The Siege of Leningrad
- Cover of JagdPanther #13
- Designers: Stephen V. Cole; Howard Anderson; Allen D. Eldridge;
- Publishers: JagdPanther Publications
- Publication: 1976
- Genres: World War II East Front

= The Siege of Leningrad (game) =

WWII board wargame

The Siege of Leningrad is a board wargame published by JagdPanther Publications in 1976 that simulates the Siege of Leningrad during World War II.

==Background==
During Germany's invasion of Russia in August 1941 (Operation Barbarossa), the capture of Leningrad was one of three strategic goals and as a result, Leningrad was the main target of Army Group North. Leningrad was surrounded by September 1941, beginning a destructive three-year siege.

==Description==
The Siege of Leningrad is a two-player board wargame in which one player controls Axis forces (primarily German and Finnish units), and the other player defends the Russian city.

===Components===
The unmounted 16' x 28" hex grid map covers the area around Leningrad from Tikhvin to Lake Peipus, scaled at 10.5 km (6.5 mi) per hex; 144 die-cut counters represent the military units, including infantry, mechanized units, artillery and engineers.

===Gameplay===
The game uses a modified "I Go, You Go" set of alternating turns first developed for Kursk: Operation Zitadelle (Simulations Publications, 1971):

German Phase:
1. Reinforcement Phase
2. Supply Determination Phase
3. Movement Phase
4. Supply Determination Phase
5. Combat Phase
6. Mechanized Movement Phase
The Soviet player then has the same opportunity. This completes 10 days in game time.

There are special rules for Railroads, Soviet engineers, Weather, German airpower, Soviet artillery, German Supply Units, and supplying Leningrad.

===Movement and combat===
A unit (or a stack of units) cannot voluntarily move next to a stronger enemy force. Movement and combat for both sides are dependent on supplies.

===Scenarios===
A total of five scenarios are included in the game:
1. Breakthrough on the Luga Front, 1 Jul–17 Sep 1941 (8 Turns)
2. Battle in Northern Russia, 18 Sep–5 Dec 1941 (9 Turns)
3. The Siege of Demyansk, 12 Jan–22 Apr 1942 (10 Turns)
4. The 2nd Battle of Lake Ladoga, 28 Nov 1942– 26 Feb 1943 (8 Turns)
5. The Destruction of Army Group North, 29 Nov 1943 – 27 March 1944 (12 Turns)

==Publication history==
The Siege of Leningrad was designed by Stephen V. Cole, Howard Anderson, and Allen D. Eldridge, and was published as a free pull-out game in Issue 13 of JagdPanther. In 2014, Kokusai-Tsushin Co., Ltd. (国際通信社) published a Japanese-language version in Issue 117 of Command magazine. The following year, Amarillo Design Bureau released a PDF version of the original game.

==Reception==
In Issue 10 of Perfidious Albion, Geoff Barnard and Charles Vasey traded views about the game. Barnard commented, "This turns out to be a very interesting game, both from the point of view of the special rules and the scenarios. The structure of the game and the rules have the potential to lead to a fast game assuming one can overcome the supply problems and break any enemy strongpoints. This however can be very difficult." Vasey replied, "A rather interesting approach to the campaign. You cannot supply all the front, and thus must make important decisions as to how your campaign will be conducted." Barnard concluded, "A good representation of the situation in the generally forgotten northern sector of the Eastern Front." Vasey concluded, "Lots of neat touches that will appeal to the Barbaraossa - buff, and it's quite painless for non-WWII gamers."

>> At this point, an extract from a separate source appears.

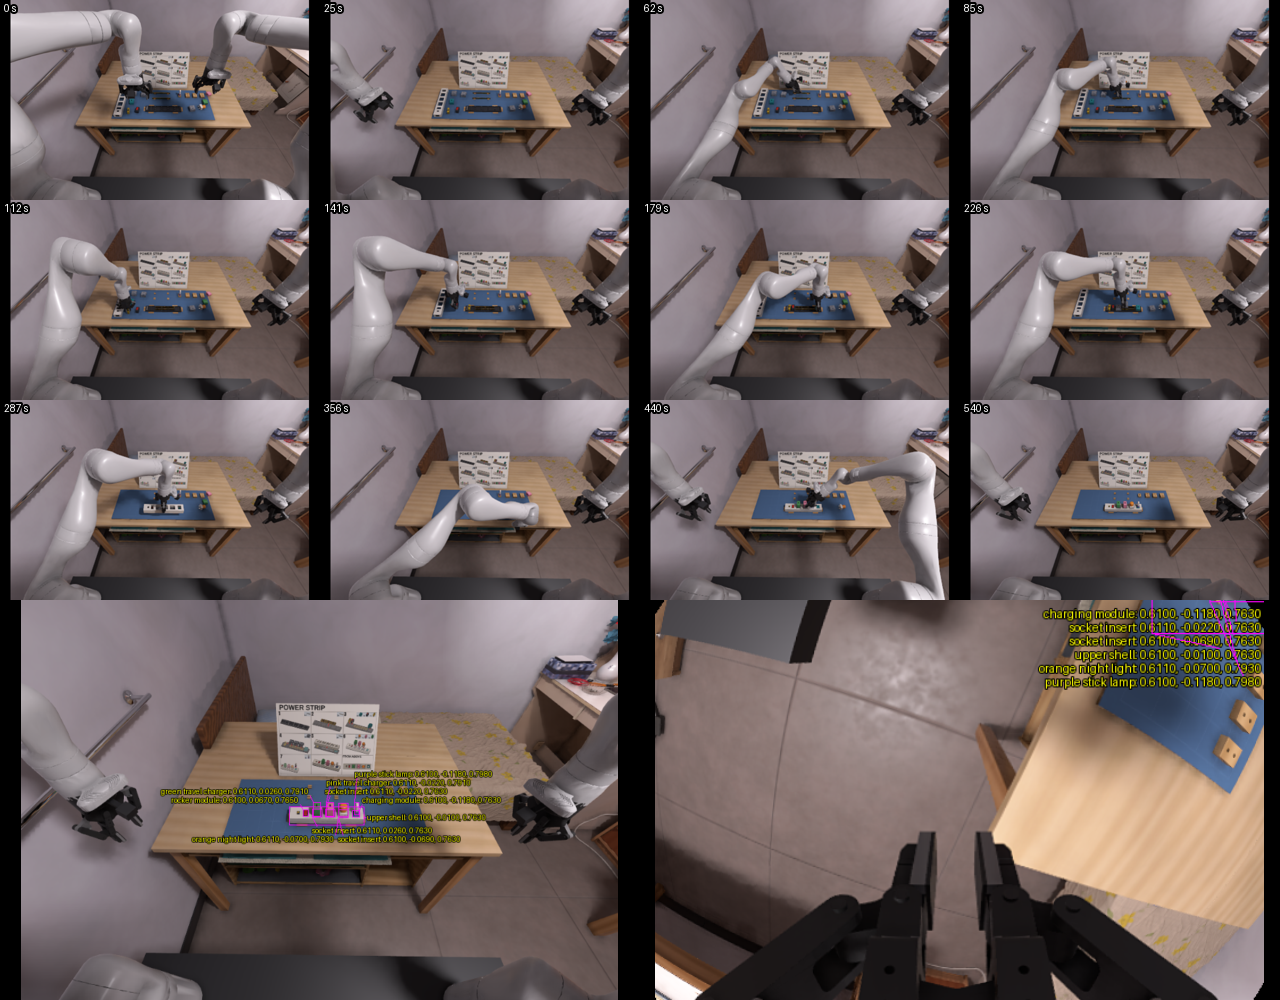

In his 1977 book The Comprehensive Guide to Board Wargaming, Nick Palmer noted, "Combat hinges on intelligent maneuver as units may not stack adjacent to stronger units. Supply for Leningrad is handled at length to simulate the siege. Luftwaffe, winter, the Ice Road, and sensible supply rules." Palmer concluded, "A good, clean east front game, about the most dramatic siege of the war, incidentally the only one to generate a symphony (by Shostakovich), played for the first time by radio broadcasting from the embattled city."

In a retrospective review in Issue 26 of Simulacrum, Brian Train wrote, "This is a fairly simple game along the lines of the Kursk system [Simulations Publications] was doing at the time: approximately division level units, move-fight-mechanized move sequence of play, and an odds-based [Combat Results Table] with voluntary combat. Chromy bits come in when Leningrad is cut off – they include an engineer division which can create a notional railway line to Leningrad when the regular tracks are cut, and an important special rule dealing with supply stocks within Leningrad itself, which must be used to supply units on the defence or attack."